At this point I was ready to throw my computer in the ocean.
But, no, I had come to far to stop now.
- I can serialize abstract classes in a way that didn’t try to serialize Unity objects whole
- That serialized state is being saved, with type information, in the containing MonoBehaviour/ScriptableObject
- But any references to Unity objects (prefabs and ScriptableObjects in my case) seemed to be lost
But I did have one thing in my favor: the Unity objects I’m references are all project assets/prefabs/ScriptableObjects and not scene objects. So it’s pretty trivial to just pull out the asset GUID using AssetDatabase:
SomeOtherScriptableObject myUnityAsset;
...
var path = AssetDatabase.GetAssetPath(myUnityAsset);
var assetGuid = AssetDatabase.AssetPathToGUID(path);
or going the other way:
public string assetGuid; //make this the serialized field
...
var path = AssetDatabase.GUIDToAssetPath(assetGuid);
myUnityAsset=AssetDatabase.LoadAssetAtPath<SomeOtherScriptableObject>(path);
But that’s pretty complicated. I have to do that for every Unity Object type I want to serialize a reference to? Apparently yes. But C# properties can help lessen the pain. Make a property for the Unity type that internally tracks the GUID string, and load or save that GUID string when necessary.
[HideInInspector]
public string assetGuid;
private SomeOtherScriptableObject _asset;
public SomeOtherScriptableObject Asset {
get {
if(_asset==null) {
#if UNITY_EDITOR
var path = AssetDatabase.GUIDToAssetPath(assetGuid);
_asset=AssetDatabase.LoadAssetAtPath<SomeOtherScriptableObject>(path);
#endif
}
return _asset;
}
set {
_asset = value;
#if UNITY_EDITOR
var path = AssetDatabase.GetAssetPath(_asset);
assetGuid = AssetDatabase.AssetPathToGUID(path);
#endif
}
}
Is it ugly? Yes. But it does work. Fortunately for my particular use case I only have two Unity Object fields in my set of classes (6 so far and growing now that I can serialize them) that were affected by this serialization issue.
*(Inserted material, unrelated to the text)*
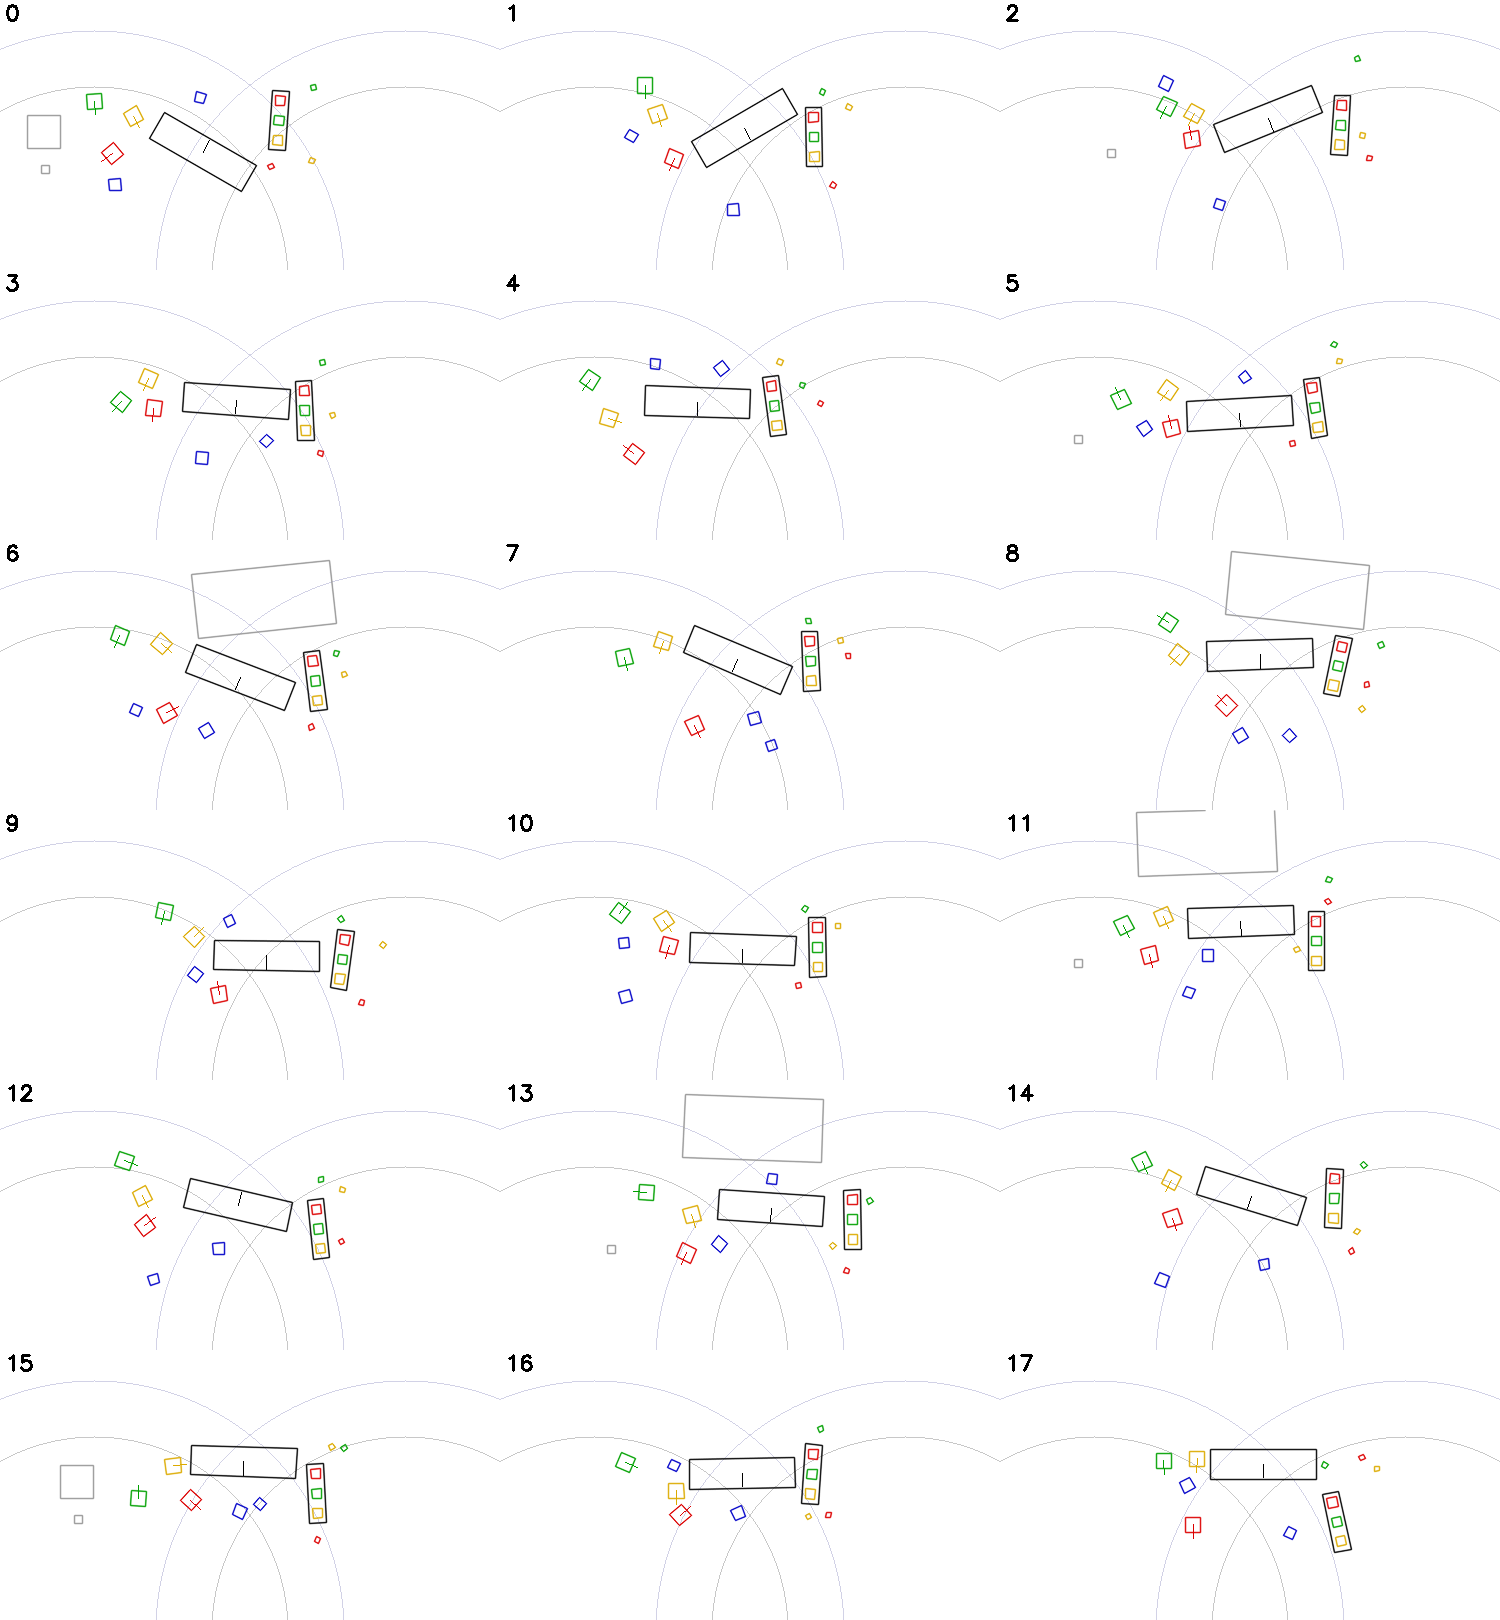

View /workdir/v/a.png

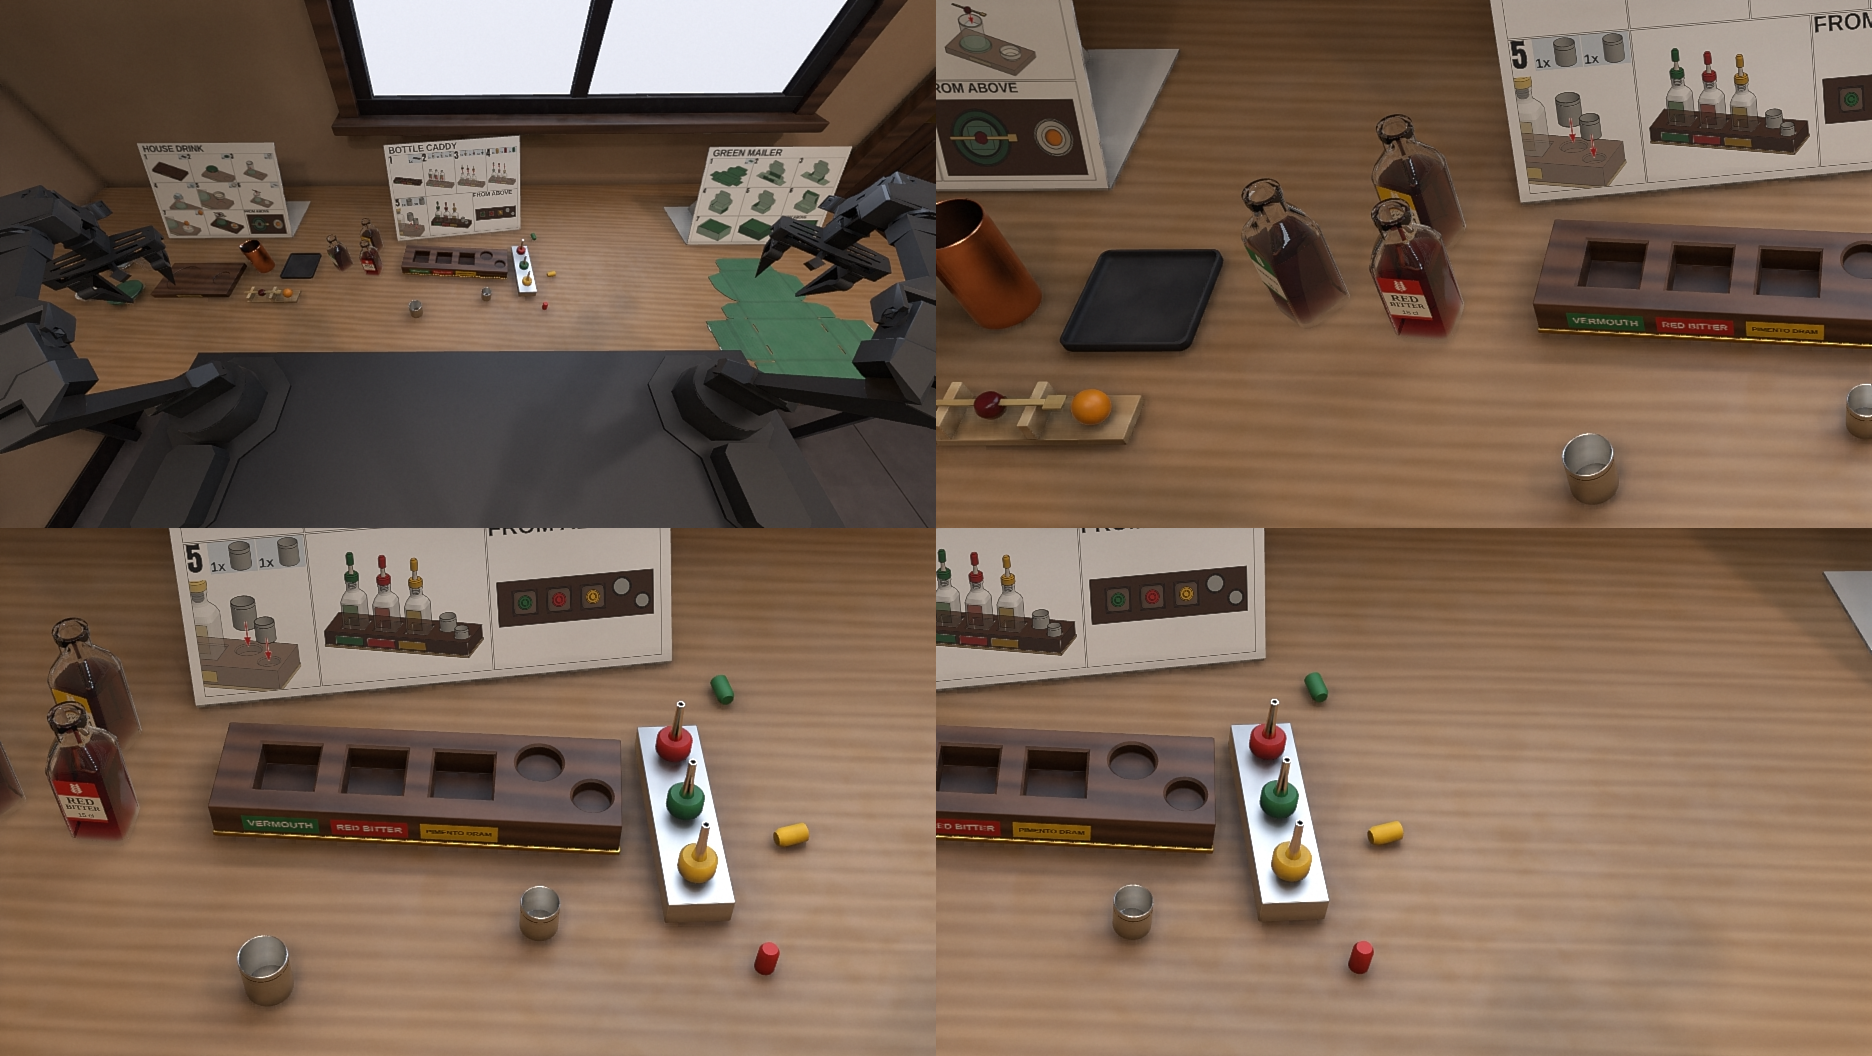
One possible issue is properties aren’t exposed in the Inspector, so you won’t be able to update the Asset/_asset value in the Inspector. For my project that was irrelevant because I have a custom inspector, but it could add yet another complication for some implementations.
Summary #
- Create a class that maps type to JSON string representation
- Add ISerializationCallbackReceiver to the ScriptableObject or MonoBehaviour Unity is serializing
- Implement OnBeforSerialize / OnAfterDeserialize
- If necessary, get / set the asset GUID of any Unity Objects (ScriptableObjects, MonoBehaviours, Materials, etc.)